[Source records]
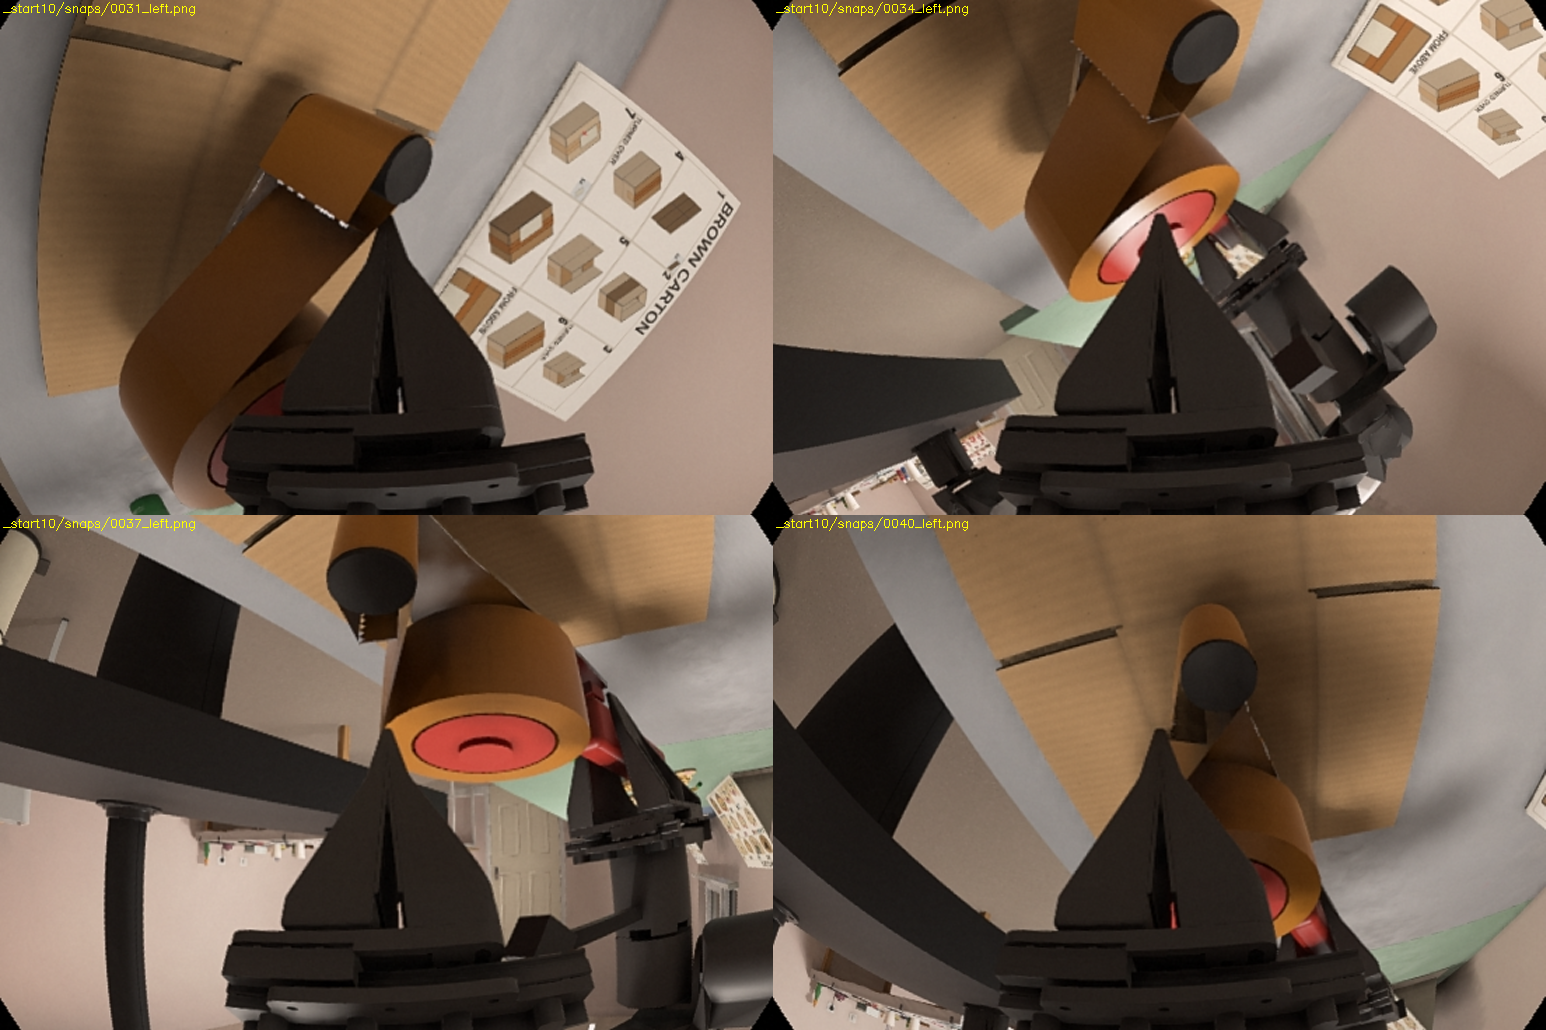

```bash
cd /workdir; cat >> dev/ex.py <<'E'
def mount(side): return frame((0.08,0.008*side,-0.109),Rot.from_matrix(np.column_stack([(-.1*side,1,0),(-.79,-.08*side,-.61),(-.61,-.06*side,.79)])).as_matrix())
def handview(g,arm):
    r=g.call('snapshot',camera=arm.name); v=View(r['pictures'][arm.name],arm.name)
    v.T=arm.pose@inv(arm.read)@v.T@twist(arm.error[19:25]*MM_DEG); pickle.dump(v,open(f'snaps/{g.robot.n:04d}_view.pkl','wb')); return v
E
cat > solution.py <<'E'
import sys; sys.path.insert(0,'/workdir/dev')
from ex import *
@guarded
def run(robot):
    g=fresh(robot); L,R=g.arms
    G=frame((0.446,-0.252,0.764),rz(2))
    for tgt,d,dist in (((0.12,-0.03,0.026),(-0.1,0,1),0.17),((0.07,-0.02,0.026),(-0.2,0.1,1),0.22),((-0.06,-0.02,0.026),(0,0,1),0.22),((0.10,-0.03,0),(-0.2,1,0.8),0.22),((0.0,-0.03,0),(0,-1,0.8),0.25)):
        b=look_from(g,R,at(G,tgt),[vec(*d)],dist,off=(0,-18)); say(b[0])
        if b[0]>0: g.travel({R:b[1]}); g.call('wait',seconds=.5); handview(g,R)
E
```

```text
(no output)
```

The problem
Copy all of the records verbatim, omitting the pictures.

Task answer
```bash
cd /workdir; cat >> dev/ex.py <<'E'
def mount(side): return frame((0.08,0.008*side,-0.109),Rot.from_matrix(np.column_stack([(-.1*side,1,0),(-.79,-.08*side,-.61),(-.61,-.06*side,.79)])).as_matrix())
def handview(g,arm):
    r=g.call('snapshot',camera=arm.name); v=View(r['pictures'][arm.name],arm.name)
    v.T=arm.pose@inv(arm.read)@v.T@twist(arm.error[19:25]*MM_DEG); pickle.dump(v,open(f'snaps/{g.robot.n:04d}_view.pkl','wb')); return v
E
cat > solution.py <<'E'
import sys; sys.path.insert(0,'/workdir/dev')
from ex import *
@guarded
def run(robot):
    g=fresh(robot); L,R=g.arms
    G=frame((0.446,-0.252,0.764),rz(2))
    for tgt,d,dist in (((0.12,-0.03,0.026),(-0.1,0,1),0.17),((0.07,-0.02,0.026),(-0.2,0.1,1),0.22),((-0.06,-0.02,0.026),(0,0,1),0.22),((0.10,-0.03,0),(-0.2,1,0.8),0.22),((0.0,-0.03,0),(0,-1,0.8),0.25)):
        b=look_from(g,R,at(G,tgt),[vec(*d)],dist,off=(0,-18)); say(b[0])
        if b[0]>0: g.travel({R:b[1]}); g.call('wait',seconds=.5); handview(g,R)
E
```

```text
(no output)
```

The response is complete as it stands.